A trial was conducted with the enzymes cellulase, B-glucanase and xylanase each separately, and then combined. The three enzymes combined produced the most ethanol.

An overall benefit of biomass energy, or using plant energy for fuel, is that it is carbon neutral. When oil is burned, CO2 is released and becomes greenhouse gas, which is harmful to the environment and ozone layer. When energy is taken from plants the ethanol burned releases CO2 and the plants grow and neutralize the CO2.

“It becomes a cycle of CO2 production and removal,” Boopathy said.

According to the U.S. Department of Energy, the gasoline used in standard vehicles is a blend of approximately 10 percent ethanol and 90 percent gasoline. The use of ethanol as alternative fuel for vehicles reduces the emission of environmentally harmful pollutants.

Caleb Dupre, biology senior from Houma and Boopathy’s lab assistant, said that the research is important because the impact will directly affect the environment.

“We are making fuel that is environmentally friendly,” Dupre said.

Flexible-fuel vehicle models, also known as FFVs, are fueled alternatively with up to 85 percent ethanol and only 15 percent gasoline. There are currently more than 8 million FFVs being used in the United States.

“Right now, corn is being used because it has been commercialized and is being produced large-scale in the Midwest,” Boopathy said. “We are making something like 7 billion gallons for transportation purposes with corn and there are corn farmers who are producing corn solely for ethanol. It cannot be shut down overnight.”

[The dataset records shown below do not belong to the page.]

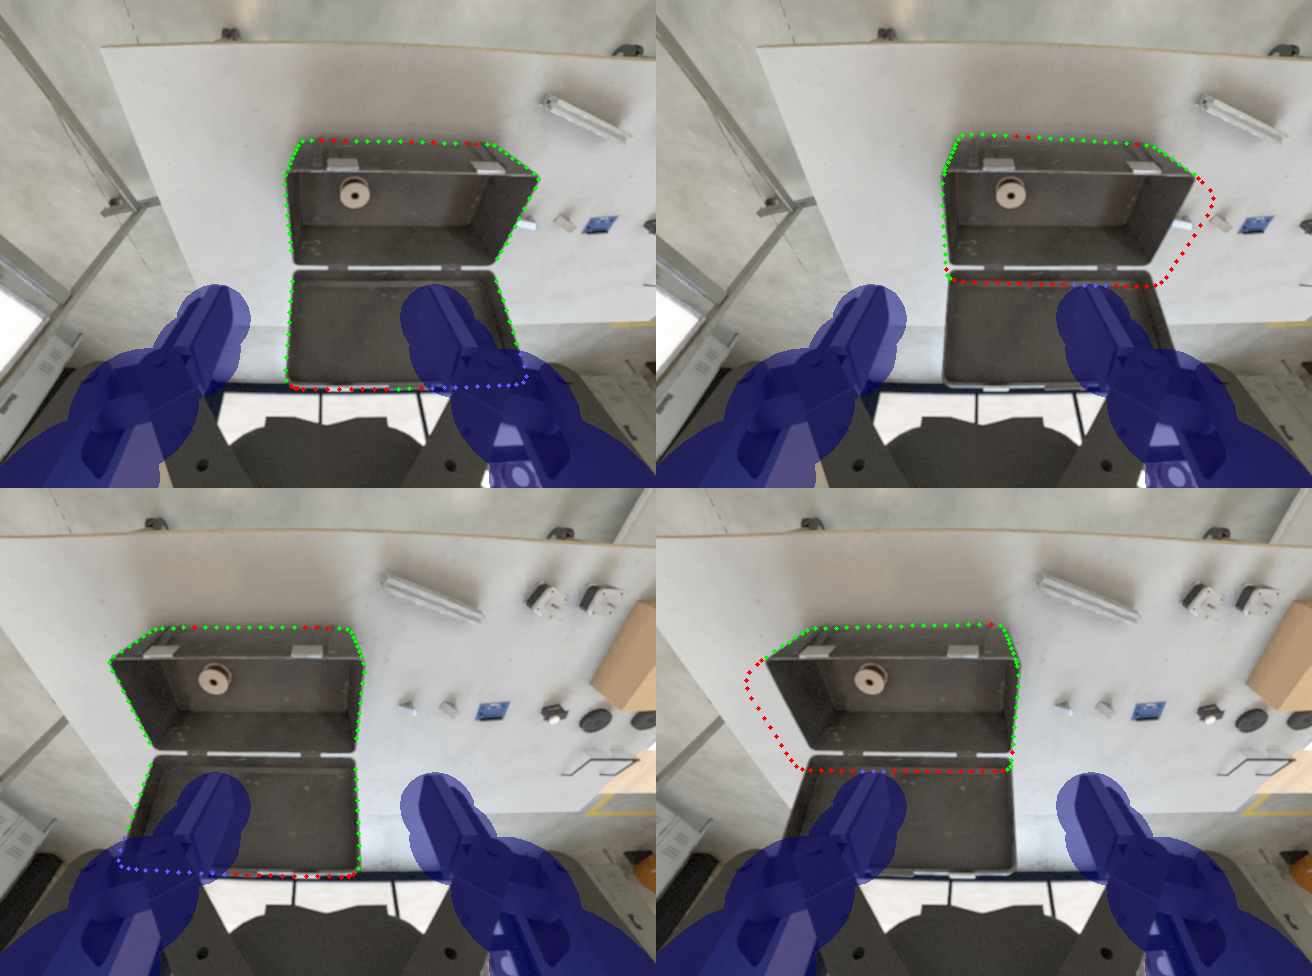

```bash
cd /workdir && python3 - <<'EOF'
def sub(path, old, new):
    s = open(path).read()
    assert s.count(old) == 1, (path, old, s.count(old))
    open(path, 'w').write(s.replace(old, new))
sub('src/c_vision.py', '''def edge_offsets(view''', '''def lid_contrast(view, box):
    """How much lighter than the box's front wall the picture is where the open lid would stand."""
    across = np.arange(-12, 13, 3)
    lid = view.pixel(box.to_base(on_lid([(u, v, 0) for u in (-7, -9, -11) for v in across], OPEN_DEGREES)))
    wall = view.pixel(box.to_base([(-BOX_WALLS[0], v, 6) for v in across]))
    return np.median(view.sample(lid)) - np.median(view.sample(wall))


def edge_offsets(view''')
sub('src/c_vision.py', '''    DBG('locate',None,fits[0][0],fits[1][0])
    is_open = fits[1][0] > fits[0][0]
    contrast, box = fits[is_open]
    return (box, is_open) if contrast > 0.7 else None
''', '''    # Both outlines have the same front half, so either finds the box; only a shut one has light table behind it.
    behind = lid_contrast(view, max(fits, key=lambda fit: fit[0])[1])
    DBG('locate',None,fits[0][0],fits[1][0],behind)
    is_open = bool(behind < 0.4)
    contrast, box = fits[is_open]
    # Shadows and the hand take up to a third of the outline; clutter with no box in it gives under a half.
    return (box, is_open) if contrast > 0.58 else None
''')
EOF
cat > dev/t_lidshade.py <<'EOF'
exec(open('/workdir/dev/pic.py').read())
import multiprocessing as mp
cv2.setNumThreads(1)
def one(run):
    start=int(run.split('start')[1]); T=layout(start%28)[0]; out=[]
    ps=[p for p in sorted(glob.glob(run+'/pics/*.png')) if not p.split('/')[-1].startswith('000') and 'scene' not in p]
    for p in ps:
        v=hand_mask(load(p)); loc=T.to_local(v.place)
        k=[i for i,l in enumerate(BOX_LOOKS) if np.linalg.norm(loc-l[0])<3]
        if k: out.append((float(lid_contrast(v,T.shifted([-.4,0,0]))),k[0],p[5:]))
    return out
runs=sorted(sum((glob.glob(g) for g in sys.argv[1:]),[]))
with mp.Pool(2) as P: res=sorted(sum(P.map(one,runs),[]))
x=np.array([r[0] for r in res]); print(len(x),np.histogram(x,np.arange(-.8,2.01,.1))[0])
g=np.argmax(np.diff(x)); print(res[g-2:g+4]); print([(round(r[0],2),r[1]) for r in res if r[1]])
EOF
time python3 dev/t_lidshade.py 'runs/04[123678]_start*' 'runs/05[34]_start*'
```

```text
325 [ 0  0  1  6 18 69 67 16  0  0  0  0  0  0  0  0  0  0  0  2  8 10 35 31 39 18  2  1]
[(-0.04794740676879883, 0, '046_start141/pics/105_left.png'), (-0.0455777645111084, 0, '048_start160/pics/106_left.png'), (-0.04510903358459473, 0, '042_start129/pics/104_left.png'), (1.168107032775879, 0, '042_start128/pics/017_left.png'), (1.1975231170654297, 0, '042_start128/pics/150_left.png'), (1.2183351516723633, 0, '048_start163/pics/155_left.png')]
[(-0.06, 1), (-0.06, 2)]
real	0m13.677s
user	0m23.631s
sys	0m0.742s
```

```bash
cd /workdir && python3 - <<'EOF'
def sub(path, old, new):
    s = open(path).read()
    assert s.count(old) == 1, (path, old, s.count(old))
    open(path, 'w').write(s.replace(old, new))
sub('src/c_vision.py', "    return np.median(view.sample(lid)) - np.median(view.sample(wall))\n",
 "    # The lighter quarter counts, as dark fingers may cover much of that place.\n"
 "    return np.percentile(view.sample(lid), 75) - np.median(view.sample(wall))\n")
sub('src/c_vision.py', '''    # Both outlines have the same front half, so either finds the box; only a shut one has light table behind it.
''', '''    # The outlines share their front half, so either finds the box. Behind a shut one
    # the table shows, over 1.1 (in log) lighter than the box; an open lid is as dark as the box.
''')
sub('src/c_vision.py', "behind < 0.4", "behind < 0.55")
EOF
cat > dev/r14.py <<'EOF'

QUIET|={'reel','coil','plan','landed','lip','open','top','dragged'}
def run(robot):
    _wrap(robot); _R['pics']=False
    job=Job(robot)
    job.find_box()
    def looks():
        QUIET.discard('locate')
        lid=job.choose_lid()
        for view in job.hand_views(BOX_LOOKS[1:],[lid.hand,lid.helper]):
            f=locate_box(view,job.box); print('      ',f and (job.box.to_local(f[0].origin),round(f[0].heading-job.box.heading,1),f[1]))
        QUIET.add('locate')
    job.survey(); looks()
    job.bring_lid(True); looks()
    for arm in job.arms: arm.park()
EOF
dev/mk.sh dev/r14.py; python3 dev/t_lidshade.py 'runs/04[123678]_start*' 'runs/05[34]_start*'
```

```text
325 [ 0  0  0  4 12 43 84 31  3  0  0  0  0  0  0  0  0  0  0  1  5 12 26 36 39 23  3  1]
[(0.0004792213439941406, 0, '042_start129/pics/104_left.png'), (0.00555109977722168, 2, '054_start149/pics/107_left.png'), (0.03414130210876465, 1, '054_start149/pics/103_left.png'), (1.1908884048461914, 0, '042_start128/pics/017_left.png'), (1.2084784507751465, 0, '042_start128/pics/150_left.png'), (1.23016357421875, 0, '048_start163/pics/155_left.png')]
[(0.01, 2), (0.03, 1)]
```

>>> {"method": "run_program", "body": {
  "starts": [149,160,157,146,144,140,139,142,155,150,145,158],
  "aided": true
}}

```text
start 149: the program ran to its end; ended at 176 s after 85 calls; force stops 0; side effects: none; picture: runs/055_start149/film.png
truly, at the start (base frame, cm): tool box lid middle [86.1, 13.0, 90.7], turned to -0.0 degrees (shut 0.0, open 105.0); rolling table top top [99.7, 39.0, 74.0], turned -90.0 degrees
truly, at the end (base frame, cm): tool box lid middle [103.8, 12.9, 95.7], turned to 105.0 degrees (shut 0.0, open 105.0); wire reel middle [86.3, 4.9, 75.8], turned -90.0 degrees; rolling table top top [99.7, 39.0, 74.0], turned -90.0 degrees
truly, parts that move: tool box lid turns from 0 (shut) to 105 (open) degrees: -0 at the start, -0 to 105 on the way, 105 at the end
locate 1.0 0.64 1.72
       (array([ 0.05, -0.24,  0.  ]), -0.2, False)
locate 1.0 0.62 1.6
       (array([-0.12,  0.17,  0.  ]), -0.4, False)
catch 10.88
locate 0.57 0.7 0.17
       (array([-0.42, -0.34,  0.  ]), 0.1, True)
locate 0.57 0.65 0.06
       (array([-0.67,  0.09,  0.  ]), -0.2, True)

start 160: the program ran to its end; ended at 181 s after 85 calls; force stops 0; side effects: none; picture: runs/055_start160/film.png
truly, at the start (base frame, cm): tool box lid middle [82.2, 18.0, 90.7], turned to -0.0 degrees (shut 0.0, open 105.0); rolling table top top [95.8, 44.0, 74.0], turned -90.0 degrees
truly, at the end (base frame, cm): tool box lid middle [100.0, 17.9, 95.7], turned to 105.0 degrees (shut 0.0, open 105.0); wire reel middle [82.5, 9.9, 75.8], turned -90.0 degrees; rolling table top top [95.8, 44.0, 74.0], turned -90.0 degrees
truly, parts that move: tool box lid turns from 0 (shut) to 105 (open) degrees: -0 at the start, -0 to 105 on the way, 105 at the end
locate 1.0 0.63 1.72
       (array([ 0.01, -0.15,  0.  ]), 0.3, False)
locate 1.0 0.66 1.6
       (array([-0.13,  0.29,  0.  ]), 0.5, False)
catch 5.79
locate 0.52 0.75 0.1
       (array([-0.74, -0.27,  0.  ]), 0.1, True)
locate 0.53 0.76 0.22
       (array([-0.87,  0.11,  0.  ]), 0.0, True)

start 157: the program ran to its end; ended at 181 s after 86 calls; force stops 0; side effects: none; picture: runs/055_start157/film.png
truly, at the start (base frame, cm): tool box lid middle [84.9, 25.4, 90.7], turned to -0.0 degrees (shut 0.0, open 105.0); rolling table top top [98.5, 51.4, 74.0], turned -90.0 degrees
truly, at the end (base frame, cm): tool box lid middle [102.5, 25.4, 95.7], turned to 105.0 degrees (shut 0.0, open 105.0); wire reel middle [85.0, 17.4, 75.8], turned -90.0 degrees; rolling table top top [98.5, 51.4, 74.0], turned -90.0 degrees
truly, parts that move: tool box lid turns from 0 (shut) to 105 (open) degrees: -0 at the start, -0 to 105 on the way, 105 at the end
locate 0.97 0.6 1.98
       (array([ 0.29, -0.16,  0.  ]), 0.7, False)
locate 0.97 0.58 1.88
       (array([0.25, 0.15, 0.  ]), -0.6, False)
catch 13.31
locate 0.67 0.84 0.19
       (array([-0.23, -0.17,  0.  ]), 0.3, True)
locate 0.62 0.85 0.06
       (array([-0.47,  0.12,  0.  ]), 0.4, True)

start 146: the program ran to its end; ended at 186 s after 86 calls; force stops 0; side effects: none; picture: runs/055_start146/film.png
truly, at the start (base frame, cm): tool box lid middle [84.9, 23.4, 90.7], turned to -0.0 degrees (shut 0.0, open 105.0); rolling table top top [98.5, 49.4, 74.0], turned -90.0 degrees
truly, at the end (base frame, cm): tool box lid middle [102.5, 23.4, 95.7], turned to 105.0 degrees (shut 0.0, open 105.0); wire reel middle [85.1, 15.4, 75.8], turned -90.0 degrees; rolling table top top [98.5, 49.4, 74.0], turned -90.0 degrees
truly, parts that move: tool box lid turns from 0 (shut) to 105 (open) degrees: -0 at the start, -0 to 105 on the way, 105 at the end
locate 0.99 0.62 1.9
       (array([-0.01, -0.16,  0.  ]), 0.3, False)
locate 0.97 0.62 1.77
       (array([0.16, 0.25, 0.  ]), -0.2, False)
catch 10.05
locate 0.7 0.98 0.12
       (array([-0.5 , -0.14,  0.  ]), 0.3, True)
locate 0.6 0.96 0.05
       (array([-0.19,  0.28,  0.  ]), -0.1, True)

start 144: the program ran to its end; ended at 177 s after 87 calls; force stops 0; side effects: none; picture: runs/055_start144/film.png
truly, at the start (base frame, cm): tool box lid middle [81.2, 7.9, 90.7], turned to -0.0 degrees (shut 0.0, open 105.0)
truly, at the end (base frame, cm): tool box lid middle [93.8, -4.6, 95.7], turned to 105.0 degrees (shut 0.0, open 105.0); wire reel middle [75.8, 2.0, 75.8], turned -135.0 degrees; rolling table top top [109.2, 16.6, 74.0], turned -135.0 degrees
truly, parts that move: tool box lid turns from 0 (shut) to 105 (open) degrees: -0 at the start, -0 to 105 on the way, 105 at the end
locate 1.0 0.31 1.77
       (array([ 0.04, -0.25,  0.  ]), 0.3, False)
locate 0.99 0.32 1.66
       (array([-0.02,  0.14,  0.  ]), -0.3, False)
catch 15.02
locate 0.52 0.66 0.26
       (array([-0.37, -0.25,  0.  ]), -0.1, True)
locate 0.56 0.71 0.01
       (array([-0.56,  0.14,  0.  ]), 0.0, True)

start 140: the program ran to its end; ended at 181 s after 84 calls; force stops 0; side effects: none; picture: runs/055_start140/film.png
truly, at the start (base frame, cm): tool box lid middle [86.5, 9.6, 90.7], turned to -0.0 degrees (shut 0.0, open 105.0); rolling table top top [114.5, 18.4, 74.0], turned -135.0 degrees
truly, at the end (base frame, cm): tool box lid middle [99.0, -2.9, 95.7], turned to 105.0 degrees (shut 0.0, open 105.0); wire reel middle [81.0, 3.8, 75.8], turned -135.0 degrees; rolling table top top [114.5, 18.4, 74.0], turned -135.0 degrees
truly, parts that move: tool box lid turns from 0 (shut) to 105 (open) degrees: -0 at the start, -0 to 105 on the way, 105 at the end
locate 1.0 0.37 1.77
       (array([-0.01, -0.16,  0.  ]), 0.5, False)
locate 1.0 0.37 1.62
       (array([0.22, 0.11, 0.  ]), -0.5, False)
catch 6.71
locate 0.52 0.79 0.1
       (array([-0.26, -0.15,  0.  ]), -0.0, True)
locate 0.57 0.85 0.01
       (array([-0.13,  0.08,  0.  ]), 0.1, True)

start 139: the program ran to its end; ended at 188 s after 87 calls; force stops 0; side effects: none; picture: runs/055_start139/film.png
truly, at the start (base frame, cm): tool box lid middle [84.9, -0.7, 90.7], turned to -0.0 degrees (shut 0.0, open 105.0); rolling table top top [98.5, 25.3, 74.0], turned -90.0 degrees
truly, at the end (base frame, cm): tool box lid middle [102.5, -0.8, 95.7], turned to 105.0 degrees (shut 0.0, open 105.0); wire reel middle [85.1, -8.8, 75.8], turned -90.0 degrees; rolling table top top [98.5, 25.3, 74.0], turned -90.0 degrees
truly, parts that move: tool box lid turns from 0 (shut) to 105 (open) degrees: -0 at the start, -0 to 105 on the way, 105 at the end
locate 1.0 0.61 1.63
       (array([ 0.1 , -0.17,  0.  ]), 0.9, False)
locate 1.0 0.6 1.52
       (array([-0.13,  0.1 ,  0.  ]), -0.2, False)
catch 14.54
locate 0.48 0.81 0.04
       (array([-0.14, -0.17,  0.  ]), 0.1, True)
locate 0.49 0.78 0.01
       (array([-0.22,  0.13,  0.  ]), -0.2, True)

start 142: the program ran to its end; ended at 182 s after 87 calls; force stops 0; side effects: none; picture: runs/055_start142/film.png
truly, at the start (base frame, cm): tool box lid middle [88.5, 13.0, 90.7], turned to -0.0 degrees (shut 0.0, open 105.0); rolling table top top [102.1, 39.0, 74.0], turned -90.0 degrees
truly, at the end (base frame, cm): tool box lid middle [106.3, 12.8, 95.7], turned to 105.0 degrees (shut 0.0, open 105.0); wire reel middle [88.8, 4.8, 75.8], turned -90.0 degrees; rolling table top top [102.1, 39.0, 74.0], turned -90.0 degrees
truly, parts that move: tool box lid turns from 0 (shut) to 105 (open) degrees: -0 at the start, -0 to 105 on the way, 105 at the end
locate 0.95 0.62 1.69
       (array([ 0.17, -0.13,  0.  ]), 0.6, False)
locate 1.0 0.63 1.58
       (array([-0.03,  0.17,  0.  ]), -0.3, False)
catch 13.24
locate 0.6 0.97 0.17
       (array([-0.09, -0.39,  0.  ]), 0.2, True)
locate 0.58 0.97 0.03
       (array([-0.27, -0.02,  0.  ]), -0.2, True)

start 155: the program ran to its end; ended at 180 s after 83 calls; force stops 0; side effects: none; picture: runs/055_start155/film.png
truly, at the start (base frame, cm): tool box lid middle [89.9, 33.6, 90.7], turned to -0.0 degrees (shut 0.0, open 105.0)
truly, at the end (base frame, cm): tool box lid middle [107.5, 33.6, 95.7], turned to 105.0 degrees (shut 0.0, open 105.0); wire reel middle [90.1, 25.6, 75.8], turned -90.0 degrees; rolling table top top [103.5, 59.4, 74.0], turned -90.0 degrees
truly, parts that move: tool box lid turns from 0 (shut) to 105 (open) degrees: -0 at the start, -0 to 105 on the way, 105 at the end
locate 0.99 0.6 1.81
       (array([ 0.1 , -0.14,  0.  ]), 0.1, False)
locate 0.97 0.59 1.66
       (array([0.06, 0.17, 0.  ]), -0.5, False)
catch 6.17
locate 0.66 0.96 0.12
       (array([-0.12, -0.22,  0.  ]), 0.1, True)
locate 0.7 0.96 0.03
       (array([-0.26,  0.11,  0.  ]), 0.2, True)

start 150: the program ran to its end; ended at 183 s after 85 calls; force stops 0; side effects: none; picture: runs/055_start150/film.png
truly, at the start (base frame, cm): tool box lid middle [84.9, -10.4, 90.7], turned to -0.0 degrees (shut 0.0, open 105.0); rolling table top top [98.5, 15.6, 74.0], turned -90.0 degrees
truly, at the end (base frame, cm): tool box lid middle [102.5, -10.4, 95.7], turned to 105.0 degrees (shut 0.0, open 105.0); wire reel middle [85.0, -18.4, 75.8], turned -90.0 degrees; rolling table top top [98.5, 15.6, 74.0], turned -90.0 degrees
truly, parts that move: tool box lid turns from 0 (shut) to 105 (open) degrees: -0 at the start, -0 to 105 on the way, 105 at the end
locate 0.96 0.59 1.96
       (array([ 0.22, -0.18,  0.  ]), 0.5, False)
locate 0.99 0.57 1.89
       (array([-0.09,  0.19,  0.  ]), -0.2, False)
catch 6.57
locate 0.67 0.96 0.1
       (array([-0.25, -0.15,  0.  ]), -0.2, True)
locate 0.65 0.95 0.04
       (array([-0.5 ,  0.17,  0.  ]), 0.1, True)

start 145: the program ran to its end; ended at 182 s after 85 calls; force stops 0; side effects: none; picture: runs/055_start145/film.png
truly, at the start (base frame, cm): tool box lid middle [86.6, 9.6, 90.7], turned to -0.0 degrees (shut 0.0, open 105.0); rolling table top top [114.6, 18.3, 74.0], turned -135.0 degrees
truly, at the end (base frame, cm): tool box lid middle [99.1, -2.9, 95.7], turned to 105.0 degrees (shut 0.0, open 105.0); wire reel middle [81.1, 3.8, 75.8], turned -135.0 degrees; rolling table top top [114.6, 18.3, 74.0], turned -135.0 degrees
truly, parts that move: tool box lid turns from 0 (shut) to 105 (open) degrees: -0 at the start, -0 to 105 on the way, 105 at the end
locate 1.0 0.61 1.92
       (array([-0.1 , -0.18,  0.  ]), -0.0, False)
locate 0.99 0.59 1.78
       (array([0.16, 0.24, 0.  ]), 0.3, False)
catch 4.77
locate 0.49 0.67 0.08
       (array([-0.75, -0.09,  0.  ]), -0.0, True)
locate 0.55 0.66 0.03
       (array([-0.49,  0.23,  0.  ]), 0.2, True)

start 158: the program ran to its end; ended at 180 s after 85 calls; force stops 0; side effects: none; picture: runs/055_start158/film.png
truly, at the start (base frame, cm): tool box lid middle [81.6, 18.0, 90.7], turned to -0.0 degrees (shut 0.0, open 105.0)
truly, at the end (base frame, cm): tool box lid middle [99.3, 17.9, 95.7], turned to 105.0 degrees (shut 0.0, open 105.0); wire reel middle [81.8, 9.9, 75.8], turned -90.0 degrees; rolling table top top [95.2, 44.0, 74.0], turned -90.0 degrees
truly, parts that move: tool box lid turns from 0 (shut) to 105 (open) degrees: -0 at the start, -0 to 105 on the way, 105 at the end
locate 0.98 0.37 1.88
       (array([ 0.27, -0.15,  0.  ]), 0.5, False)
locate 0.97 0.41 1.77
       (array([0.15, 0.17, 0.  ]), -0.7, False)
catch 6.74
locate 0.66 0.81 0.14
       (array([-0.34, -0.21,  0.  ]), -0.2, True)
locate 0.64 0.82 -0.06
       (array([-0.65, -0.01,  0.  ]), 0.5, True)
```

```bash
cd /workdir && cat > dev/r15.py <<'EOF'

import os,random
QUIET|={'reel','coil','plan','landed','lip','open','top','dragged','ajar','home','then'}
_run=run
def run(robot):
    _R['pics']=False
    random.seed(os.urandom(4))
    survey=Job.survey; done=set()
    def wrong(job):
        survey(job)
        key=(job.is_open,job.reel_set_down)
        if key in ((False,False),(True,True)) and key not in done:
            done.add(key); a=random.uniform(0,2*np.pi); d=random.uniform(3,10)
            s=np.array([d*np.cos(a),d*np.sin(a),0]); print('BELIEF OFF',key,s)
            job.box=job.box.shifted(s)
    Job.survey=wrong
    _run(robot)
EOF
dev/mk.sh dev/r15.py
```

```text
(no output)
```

The government is currently subsidizing corn ethanol production, which makes it cheaper.

Boopathy said that production of ethanol from sugarcane currently costs approximately $13 a gallon.

“The government needs to see results first, and then they will subsidize production,” Boopathy said.

If the government subsidizes production of sugarcane ethanol, the fuel will be competitive and could bring costs down to about $2 to $3 a gallon.

“We are running out of oil,” Boopathy said. “Eventually we will run out. It is a finite resource. The biomass is renewable, and carbon neutral.”

John Doucet, head of the Department of Biological Sciences, believes that Boopathy’s research is extremely beneficial in all aspects.

“Dr.Boopathy’s research is contributing to the understanding of the utilization of the natural resources of not only this nation but the world,” Doucet said. “This is a significant achievement coming from a small university like Nicholls.”

Debra Benoit, director of Research and Sponsored Programs, said that Boopathy’s research has been funded by grants from the American Sugarcane League and the U.S. Department of Energy.

“Most of his funds do come from the Department of Energy, but he has also had smaller sources like money from British Petroleum,” Benoit said. “It is all the same work, he just does different segments of the work depending on the funds he is given and what they allow for.”

The U.S. Department of Energy grant will end in December 2012. Boopathy said he is writing another proposal showing the benefits of the research to request another grant.

Dupre said that working in the lab has been an educational experience because the lab assistants do a lot of the hand-on research.

“David [Samaha] and I do a lot of the dirty work,” Dupre said.

Samaha said that working on the research with Boopathy has b
een a good experience.

“Most undergraduate students don’t have the opportunity to work in a research setting,” Samaha said. “It is usually reserved for graduate students, but at Nicholls we are small enough to do it.”